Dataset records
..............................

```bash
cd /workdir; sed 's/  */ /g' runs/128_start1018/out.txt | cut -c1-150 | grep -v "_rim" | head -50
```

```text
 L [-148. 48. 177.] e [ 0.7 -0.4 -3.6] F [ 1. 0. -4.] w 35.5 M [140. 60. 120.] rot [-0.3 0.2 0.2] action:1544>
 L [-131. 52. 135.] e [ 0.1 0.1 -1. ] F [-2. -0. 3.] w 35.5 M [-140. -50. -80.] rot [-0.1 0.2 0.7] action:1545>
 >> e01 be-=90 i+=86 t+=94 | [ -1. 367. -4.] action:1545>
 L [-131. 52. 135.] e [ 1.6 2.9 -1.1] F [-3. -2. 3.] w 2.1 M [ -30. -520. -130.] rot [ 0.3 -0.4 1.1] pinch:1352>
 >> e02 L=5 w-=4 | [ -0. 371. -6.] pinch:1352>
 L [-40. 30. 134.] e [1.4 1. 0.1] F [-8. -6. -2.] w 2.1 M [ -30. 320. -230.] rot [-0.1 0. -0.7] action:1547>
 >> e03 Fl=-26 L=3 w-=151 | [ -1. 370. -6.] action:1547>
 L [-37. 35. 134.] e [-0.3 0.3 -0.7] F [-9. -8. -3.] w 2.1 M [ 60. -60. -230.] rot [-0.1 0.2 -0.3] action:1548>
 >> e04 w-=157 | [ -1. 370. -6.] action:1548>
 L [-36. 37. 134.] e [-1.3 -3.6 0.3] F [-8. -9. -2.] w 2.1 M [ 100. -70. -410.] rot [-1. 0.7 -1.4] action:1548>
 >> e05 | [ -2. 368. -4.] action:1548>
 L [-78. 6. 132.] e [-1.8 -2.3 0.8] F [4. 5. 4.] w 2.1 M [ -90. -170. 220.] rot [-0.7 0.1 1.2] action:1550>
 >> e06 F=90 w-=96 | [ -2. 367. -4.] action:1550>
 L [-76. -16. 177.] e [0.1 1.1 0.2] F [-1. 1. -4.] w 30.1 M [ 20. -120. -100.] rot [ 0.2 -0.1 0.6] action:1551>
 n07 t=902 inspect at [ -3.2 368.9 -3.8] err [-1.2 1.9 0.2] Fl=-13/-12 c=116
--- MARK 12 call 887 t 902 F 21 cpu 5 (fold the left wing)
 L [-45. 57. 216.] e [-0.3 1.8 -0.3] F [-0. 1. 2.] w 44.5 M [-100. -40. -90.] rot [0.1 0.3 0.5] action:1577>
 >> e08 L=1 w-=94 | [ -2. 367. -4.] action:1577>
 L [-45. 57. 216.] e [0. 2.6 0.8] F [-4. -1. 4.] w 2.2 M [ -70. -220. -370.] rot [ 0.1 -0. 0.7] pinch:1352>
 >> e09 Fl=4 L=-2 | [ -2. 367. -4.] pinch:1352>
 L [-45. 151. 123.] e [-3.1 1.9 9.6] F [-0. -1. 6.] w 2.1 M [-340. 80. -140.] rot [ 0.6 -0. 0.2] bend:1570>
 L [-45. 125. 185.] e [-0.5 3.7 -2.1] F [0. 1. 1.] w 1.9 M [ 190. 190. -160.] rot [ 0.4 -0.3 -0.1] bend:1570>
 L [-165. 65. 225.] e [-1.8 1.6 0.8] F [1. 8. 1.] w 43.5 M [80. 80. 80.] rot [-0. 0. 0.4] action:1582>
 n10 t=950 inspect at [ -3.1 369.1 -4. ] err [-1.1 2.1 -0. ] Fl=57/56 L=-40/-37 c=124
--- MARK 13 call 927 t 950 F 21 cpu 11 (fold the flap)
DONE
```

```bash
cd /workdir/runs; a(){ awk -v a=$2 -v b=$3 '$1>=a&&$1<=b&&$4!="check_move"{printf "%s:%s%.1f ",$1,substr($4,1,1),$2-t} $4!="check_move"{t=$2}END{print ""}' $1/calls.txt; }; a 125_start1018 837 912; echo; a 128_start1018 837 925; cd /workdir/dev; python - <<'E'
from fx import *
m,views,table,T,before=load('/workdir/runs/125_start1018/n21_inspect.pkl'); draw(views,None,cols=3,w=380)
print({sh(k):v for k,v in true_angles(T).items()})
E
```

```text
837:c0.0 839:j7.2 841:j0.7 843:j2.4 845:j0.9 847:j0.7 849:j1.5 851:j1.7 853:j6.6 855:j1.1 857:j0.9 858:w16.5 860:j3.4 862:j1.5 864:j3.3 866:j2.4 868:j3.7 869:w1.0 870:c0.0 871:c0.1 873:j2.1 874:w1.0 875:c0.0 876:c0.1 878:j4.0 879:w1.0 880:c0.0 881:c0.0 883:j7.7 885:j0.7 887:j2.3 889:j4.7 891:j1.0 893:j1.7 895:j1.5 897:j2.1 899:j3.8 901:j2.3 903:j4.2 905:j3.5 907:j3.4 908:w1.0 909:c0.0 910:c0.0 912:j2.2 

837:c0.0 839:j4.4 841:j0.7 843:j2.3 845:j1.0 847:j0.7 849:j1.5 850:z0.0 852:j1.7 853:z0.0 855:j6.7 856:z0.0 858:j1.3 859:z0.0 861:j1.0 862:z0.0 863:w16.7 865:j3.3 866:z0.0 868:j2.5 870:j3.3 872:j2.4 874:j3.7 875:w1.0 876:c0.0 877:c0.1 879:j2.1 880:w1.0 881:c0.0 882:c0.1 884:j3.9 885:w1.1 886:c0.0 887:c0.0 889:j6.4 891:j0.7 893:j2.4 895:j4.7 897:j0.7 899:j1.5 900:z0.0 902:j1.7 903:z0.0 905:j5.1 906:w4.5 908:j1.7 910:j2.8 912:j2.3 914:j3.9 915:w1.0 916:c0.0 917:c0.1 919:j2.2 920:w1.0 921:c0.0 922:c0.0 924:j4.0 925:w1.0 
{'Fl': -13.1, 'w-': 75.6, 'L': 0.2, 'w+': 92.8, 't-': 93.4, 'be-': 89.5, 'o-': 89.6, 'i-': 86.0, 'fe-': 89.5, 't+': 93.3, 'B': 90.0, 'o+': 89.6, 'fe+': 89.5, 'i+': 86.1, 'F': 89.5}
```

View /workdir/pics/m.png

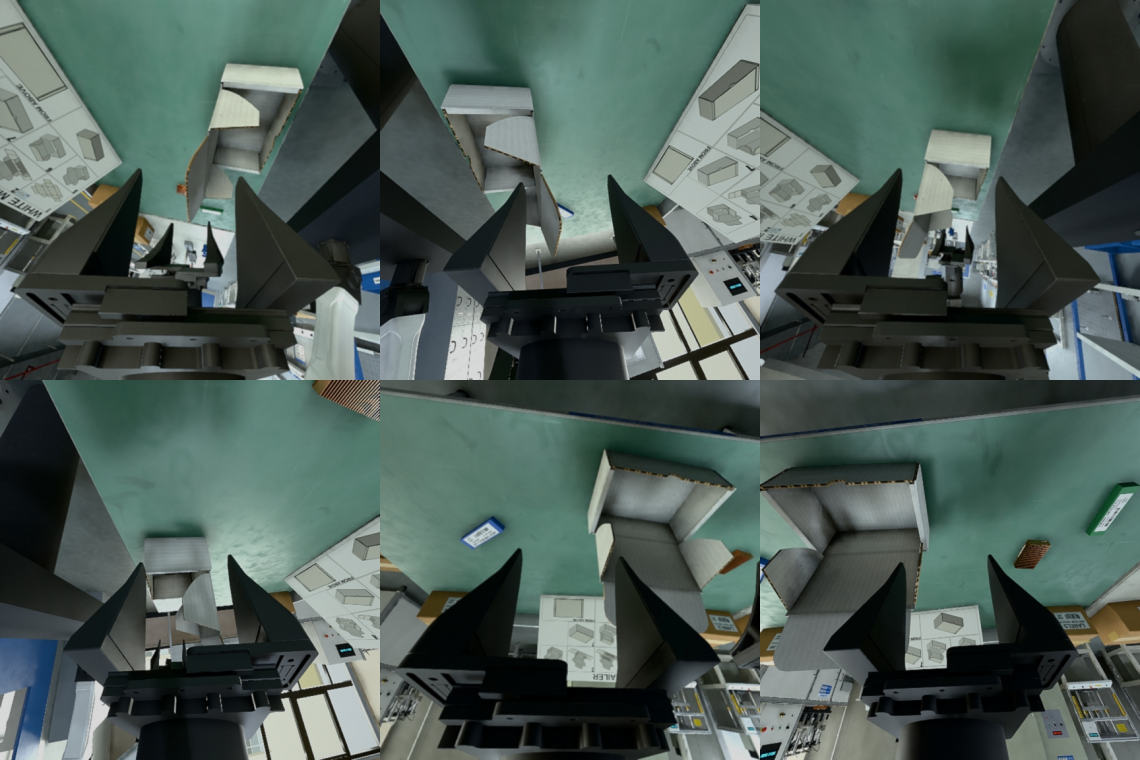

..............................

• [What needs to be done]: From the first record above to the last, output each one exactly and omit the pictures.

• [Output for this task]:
```bash
cd /workdir; sed 's/  */ /g' runs/128_start1018/out.txt | cut -c1-150 | grep -v "_rim" | head -50
```

```text
 L [-148. 48. 177.] e [ 0.7 -0.4 -3.6] F [ 1. 0. -4.] w 35.5 M [140. 60. 120.] rot [-0.3 0.2 0.2] action:1544>
 L [-131. 52. 135.] e [ 0.1 0.1 -1. ] F [-2. -0. 3.] w 35.5 M [-140. -50. -80.] rot [-0.1 0.2 0.7] action:1545>
 >> e01 be-=90 i+=86 t+=94 | [ -1. 367. -4.] action:1545>
 L [-131. 52. 135.] e [ 1.6 2.9 -1.1] F [-3. -2. 3.] w 2.1 M [ -30. -520. -130.] rot [ 0.3 -0.4 1.1] pinch:1352>
 >> e02 L=5 w-=4 | [ -0. 371. -6.] pinch:1352>
 L [-40. 30. 134.] e [1.4 1. 0.1] F [-8. -6. -2.] w 2.1 M [ -30. 320. -230.] rot [-0.1 0. -0.7] action:1547>
 >> e03 Fl=-26 L=3 w-=151 | [ -1. 370. -6.] action:1547>
 L [-37. 35. 134.] e [-0.3 0.3 -0.7] F [-9. -8. -3.] w 2.1 M [ 60. -60. -230.] rot [-0.1 0.2 -0.3] action:1548>
 >> e04 w-=157 | [ -1. 370. -6.] action:1548>
 L [-36. 37. 134.] e [-1.3 -3.6 0.3] F [-8. -9. -2.] w 2.1 M [ 100. -70. -410.] rot [-1. 0.7 -1.4] action:1548>
 >> e05 | [ -2. 368. -4.] action:1548>
 L [-78. 6. 132.] e [-1.8 -2.3 0.8] F [4. 5. 4.] w 2.1 M [ -90. -170. 220.] rot [-0.7 0.1 1.2] action:1550>
 >> e06 F=90 w-=96 | [ -2. 367. -4.] action:1550>
 L [-76. -16. 177.] e [0.1 1.1 0.2] F [-1. 1. -4.] w 30.1 M [ 20. -120. -100.] rot [ 0.2 -0.1 0.6] action:1551>
 n07 t=902 inspect at [ -3.2 368.9 -3.8] err [-1.2 1.9 0.2] Fl=-13/-12 c=116
--- MARK 12 call 887 t 902 F 21 cpu 5 (fold the left wing)
 L [-45. 57. 216.] e [-0.3 1.8 -0.3] F [-0. 1. 2.] w 44.5 M [-100. -40. -90.] rot [0.1 0.3 0.5] action:1577>
 >> e08 L=1 w-=94 | [ -2. 367. -4.] action:1577>
 L [-45. 57. 216.] e [0. 2.6 0.8] F [-4. -1. 4.] w 2.2 M [ -70. -220. -370.] rot [ 0.1 -0. 0.7] pinch:1352>
 >> e09 Fl=4 L=-2 | [ -2. 367. -4.] pinch:1352>
 L [-45. 151. 123.] e [-3.1 1.9 9.6] F [-0. -1. 6.] w 2.1 M [-340. 80. -140.] rot [ 0.6 -0. 0.2] bend:1570>
 L [-45. 125. 185.] e [-0.5 3.7 -2.1] F [0. 1. 1.] w 1.9 M [ 190. 190. -160.] rot [ 0.4 -0.3 -0.1] bend:1570>
 L [-165. 65. 225.] e [-1.8 1.6 0.8] F [1. 8. 1.] w 43.5 M [80. 80. 80.] rot [-0. 0. 0.4] action:1582>
 n10 t=950 inspect at [ -3.1 369.1 -4. ] err [-1.1 2.1 -0. ] Fl=57/56 L=-40/-37 c=124
--- MARK 13 call 927 t 950 F 21 cpu 11 (fold the flap)
DONE
```

```bash
cd /workdir/runs; a(){ awk -v a=$2 -v b=$3 '$1>=a&&$1<=b&&$4!="check_move"{printf "%s:%s%.1f ",$1,substr($4,1,1),$2-t} $4!="check_move"{t=$2}END{print ""}' $1/calls.txt; }; a 125_start1018 837 912; echo; a 128_start1018 837 925; cd /workdir/dev; python - <<'E'
from fx import *
m,views,table,T,before=load('/workdir/runs/125_start1018/n21_inspect.pkl'); draw(views,None,cols=3,w=380)
print({sh(k):v for k,v in true_angles(T).items()})
E
```

```text
837:c0.0 839:j7.2 841:j0.7 843:j2.4 845:j0.9 847:j0.7 849:j1.5 851:j1.7 853:j6.6 855:j1.1 857:j0.9 858:w16.5 860:j3.4 862:j1.5 864:j3.3 866:j2.4 868:j3.7 869:w1.0 870:c0.0 871:c0.1 873:j2.1 874:w1.0 875:c0.0 876:c0.1 878:j4.0 879:w1.0 880:c0.0 881:c0.0 883:j7.7 885:j0.7 887:j2.3 889:j4.7 891:j1.0 893:j1.7 895:j1.5 897:j2.1 899:j3.8 901:j2.3 903:j4.2 905:j3.5 907:j3.4 908:w1.0 909:c0.0 910:c0.0 912:j2.2 

837:c0.0 839:j4.4 841:j0.7 843:j2.3 845:j1.0 847:j0.7 849:j1.5 850:z0.0 852:j1.7 853:z0.0 855:j6.7 856:z0.0 858:j1.3 859:z0.0 861:j1.0 862:z0.0 863:w16.7 865:j3.3 866:z0.0 868:j2.5 870:j3.3 872:j2.4 874:j3.7 875:w1.0 876:c0.0 877:c0.1 879:j2.1 880:w1.0 881:c0.0 882:c0.1 884:j3.9 885:w1.1 886:c0.0 887:c0.0 889:j6.4 891:j0.7 893:j2.4 895:j4.7 897:j0.7 899:j1.5 900:z0.0 902:j1.7 903:z0.0 905:j5.1 906:w4.5 908:j1.7 910:j2.8 912:j2.3 914:j3.9 915:w1.0 916:c0.0 917:c0.1 919:j2.2 920:w1.0 921:c0.0 922:c0.0 924:j4.0 925:w1.0 
{'Fl': -13.1, 'w-': 75.6, 'L': 0.2, 'w+': 92.8, 't-': 93.4, 'be-': 89.5, 'o-': 89.6, 'i-': 86.0, 'fe-': 89.5, 't+': 93.3, 'B': 90.0, 'o+': 89.6, 'fe+': 89.5, 'i+': 86.1, 'F': 89.5}
```

View /workdir/pics/m.png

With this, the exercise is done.